To be able to do something based on the type of the generic parameter, we introduce the KClass parameter.


fun<T> getJson(foo: Int, clazz: KClass<*>): T {

    return ObjectMapper().readValue(foo, clazz.java)

}

// Usage
val bar: Data = getJson("{\"answer\": 42}", Data::class.java)

Usually, the KClass argument is used to reveal the actual type to the function. By doing it this way, the type can be revealed without the call-site having to instantiate and pass in a dummy object. In the example, this is seen to be one way that the FasterXML/jackson project offers to deserialize from some supported format to an object.
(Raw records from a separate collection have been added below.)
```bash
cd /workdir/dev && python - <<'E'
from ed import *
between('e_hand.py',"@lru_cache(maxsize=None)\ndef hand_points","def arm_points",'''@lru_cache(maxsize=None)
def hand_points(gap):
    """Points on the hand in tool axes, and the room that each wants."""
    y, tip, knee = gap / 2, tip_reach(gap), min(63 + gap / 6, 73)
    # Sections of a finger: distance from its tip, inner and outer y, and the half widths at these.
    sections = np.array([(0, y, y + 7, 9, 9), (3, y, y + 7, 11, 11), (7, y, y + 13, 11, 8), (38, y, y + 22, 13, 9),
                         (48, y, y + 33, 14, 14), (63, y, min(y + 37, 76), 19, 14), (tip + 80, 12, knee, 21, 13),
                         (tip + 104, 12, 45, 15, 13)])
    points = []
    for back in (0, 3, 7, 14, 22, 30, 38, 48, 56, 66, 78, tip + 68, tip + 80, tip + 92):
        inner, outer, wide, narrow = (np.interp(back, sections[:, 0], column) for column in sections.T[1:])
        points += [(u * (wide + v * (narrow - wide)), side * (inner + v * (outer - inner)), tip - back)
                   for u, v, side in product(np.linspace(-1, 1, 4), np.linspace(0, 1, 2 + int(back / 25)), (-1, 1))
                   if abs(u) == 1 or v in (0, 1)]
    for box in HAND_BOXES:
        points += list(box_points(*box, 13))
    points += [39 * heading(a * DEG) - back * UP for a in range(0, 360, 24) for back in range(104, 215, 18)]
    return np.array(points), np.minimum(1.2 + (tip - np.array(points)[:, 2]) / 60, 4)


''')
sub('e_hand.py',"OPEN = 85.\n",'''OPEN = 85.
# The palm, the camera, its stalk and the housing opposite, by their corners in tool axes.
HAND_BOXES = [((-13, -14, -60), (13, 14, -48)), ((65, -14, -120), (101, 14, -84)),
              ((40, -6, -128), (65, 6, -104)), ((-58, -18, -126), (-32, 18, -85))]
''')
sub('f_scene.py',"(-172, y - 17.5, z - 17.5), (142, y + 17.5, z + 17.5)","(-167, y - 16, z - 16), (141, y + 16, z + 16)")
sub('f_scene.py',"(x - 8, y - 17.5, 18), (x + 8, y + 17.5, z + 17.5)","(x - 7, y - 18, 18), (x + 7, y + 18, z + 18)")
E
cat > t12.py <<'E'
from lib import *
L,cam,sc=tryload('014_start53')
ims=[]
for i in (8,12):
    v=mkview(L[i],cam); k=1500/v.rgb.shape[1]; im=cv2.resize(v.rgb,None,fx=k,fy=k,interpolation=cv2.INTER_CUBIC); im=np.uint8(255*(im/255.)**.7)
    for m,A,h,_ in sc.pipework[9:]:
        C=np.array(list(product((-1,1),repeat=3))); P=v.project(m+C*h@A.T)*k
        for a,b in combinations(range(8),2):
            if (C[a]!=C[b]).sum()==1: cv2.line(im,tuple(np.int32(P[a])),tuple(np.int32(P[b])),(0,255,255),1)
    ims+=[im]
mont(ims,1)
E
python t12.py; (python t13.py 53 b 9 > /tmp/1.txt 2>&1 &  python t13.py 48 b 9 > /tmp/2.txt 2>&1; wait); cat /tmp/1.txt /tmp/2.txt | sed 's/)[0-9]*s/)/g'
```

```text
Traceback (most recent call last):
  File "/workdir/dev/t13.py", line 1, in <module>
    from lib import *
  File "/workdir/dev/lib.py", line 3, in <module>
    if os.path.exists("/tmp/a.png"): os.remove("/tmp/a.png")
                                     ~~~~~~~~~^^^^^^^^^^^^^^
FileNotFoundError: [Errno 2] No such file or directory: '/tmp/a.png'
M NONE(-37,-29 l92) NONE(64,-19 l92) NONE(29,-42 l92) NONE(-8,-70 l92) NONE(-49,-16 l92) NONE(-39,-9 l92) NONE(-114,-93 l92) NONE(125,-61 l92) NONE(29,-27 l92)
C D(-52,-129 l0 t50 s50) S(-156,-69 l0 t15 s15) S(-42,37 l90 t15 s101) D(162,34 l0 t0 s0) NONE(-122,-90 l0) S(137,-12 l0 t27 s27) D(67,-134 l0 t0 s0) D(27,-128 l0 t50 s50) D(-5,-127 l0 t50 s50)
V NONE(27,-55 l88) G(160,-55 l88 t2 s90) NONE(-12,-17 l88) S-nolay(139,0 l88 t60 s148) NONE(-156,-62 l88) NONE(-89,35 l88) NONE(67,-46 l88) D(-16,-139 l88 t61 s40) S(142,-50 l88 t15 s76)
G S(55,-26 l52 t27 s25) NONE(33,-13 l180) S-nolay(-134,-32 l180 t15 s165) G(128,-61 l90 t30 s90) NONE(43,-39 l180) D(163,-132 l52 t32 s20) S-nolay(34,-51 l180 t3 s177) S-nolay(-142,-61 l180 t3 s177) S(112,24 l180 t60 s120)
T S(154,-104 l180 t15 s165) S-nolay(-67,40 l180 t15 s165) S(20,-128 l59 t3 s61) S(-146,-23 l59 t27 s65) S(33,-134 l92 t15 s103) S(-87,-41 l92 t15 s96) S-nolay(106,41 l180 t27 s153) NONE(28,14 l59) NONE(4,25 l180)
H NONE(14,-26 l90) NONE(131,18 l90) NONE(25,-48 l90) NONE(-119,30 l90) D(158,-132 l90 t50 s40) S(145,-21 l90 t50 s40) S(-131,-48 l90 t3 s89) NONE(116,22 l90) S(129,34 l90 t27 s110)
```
A similar solution is also offered by other libraries, like GSON.

A downside with the current implementation is that it doesn't support generics very well. The class passed will be that of e.g. List, but it won't have any information about the type of the List elements. And isn't that extra parameter a bit nasty?

Reified type

Enter the reified keyword.

"reify: to consider or represent (something abstract) as a material or concrete thing : to give definite content and form to (a concept or idea)"

With this defintion from Merriam-Webster in mind, lets look at an example. One caveat though; reified requires it to be an inline function, denoted by the inline keyword. Inline, simply put, means that the compiler will copy the function and paste it in place at the call site for us.


inline fun<reified T> getJson(input: String): T {
    return ObjectMapper().readValue(input, T::class.java)
}

// Usage
val bar: Data = getJson<Data>("{\"answer\": 42}")

By adding reified to the type parameter, we get access to the generic type like it was an actual type. No more passing ::class parameters, just call the function with the type parameter!

To sweeten the deal, remember that Kotlin has type inference. Let's trim it down just a litle bit extra. If you want Jackson to support generics and their element type as well, such as List<Name> instead of just List, replace T::class.java with object : TypeReference<T>(){}.


inline fun<reified T> getJson(input: String): T {
    return ObjectMapper().readValue(input, object : TypeReference<T>(){})
}

val reifiedList: List<Name> = getJson("[{\"name\": \"Thomas\"}, {\"name\": \"Karoline\"}, {\"name\": \"Børre\"}]")

Now look at that. One could even suspect that someone had thought of functions like this already!